Thursday, January 16, 2014

A month in India, part 2: R... Rajkumar.


Prabhudeva began his directorial career with the spry revitalisation of the Maine Pyar Kiya plot in the Telugu favourite Nuvvostenante Nenoddantana, and continued his directorial exploits in the South, before smashing onto the Hindi scene with Wanted, a Southie remake, but a badass one at that. I was a fan from the get-go, liking his visual, bombastic masala style, alongside the amazing choreography that his films always seemed to have. To pair him up with Shahid Kapoor, an excellent leg shaker in his own right, and add a bit of roughness to him in the action masala format - this all seemed like the recipe of a great movie.

R.. Rajkumar has a story that is almost so forgettable that I've actually forgotten the details, aside from the barebones plot structure - Shahid plays a hoodlum who joins forces with gratuitously shirtless villain Sonu Sood, mostly for monetary reasons. Things get tricky when Sonu Sood takes an interest in the daughter of the corrupt politician he's in cahoots with, who just happens to be the same girl (played by hapless, why-am-I-stuck-in-these-roles Sonakshi Sinha) Shahid's character has been relentlessly harassing for most of the movie. What's going to happen? Spoilers: the poster kind of says it all.

I suppose I should really thank the movie for spinning such a simplistic tale, as it made it very easy to follow with my beginner's Hindi skills in the cool southern Mumbai multiplex I saw this film at. Sonu Sood was great as ever, and the songs were the soundtrack to the rest of my trip, but the positives kind of run out there. What bothered me the most was the absolutely relentless, inexcusable sexual harassment by the main character, portrayed as romantic. You could say this has become an Indian film trope, and especially following the movement to make India safer for women, this trope has been called out - films may just be films, but the women on India's streets who suffer sexual harassment every day of their lives do know the effect that portraying this trope as romantic has on society. It's been a while since I've seen such a blatant example of "eve-teasing" disguised as a romantic subplot. There isn't even the slightest hint of Sonakshi's Chanda liking the main character, and he invades her personal space, doesn't take "no" for an answer, and it's just so, so off-putting.

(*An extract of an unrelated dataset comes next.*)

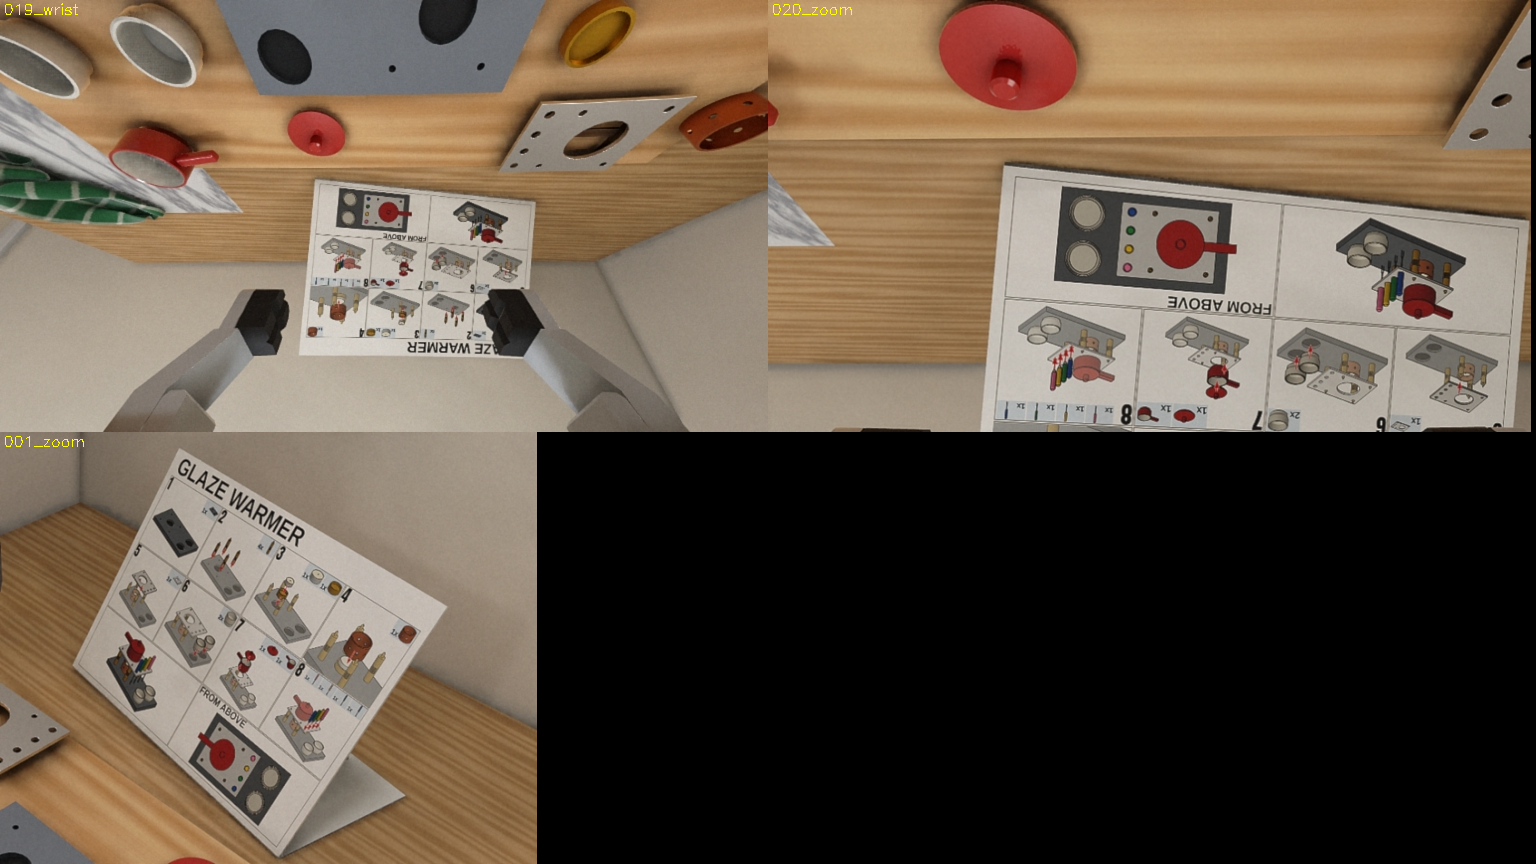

It's also just completely unnecessary. Why can't she like this guy from the get go? Why can't they have meet-cute and then begin a bickering chemistry, which would largely serve the same function, but take away the icky issues with consent (she said no, so back off, buddy)? You could still have the songs, the arguments, even the slap scene that seems so pivotal, going by the times it's referenced back to.

I hate to turn my back on a guy I once listed as one of my top five directors, alongside such favourites as Manmohan Desai and Shankar, but I'm afraid it's come to this. I barely remember watching Rowdy Rathore, even though I know I did. This one didn't fare much better, though I still enjoy the soundtrack (and Ghandi baat is a song that will always be on my "India trip" playlist). If he insists on spicing his original films with these sorts of off-putting, regressive tropes, I'm just not interested - I like my action masala, but I also like a modicum of respect from the hero towards the heroine. This isn't a tall ask. It really isn't.

2 comments:

Anonymous said...

I am bummed to hear about how one-sided the romance is in this-Shahid/Sona seemed like a pretty workable jodi to judge by the previews, and something I respected about Wanted, NVND, Engeyum Kadhal (Prabhudheva's otherwise mediocre remake of Love in the Afternoon), and Rowdy Rathore was that he went to some pains to set up the idea that yes, the woman was just as into the guy as he was into her. (And even Rowdy Rathore held off on the stalkertastic parts until after the heroine had given some mixed signals of a "yes, I'm sort of interested, no I'm not going to be too overt about it" variety, rather than just having him chase her around after a flat no.)

I'm tempted to blame some of the stupidity on his producers on this one, but since IIRC it's the same set of people who are backing his movie with Ajay Devgn, I guess I shouldn't be too optimistic about that one either.

veracious said...

It was puzzling, but at the same time I do wonder whether something was lost in translation. My Hindi skills are good when it comes to parsing film dialogue, unless characters speak in poetic Urdu, but yeah, what I got from the dialogues and the mannerisms of everybody, it just seemed really uncomfortable.

I had a discussion on Twitter that Prabhudeva usually does better work when he doesn't write his own films or come up with the stories for them. He's made a niche for himself but ..I wish the films he's written so far were better. I used to be such a fan, gah.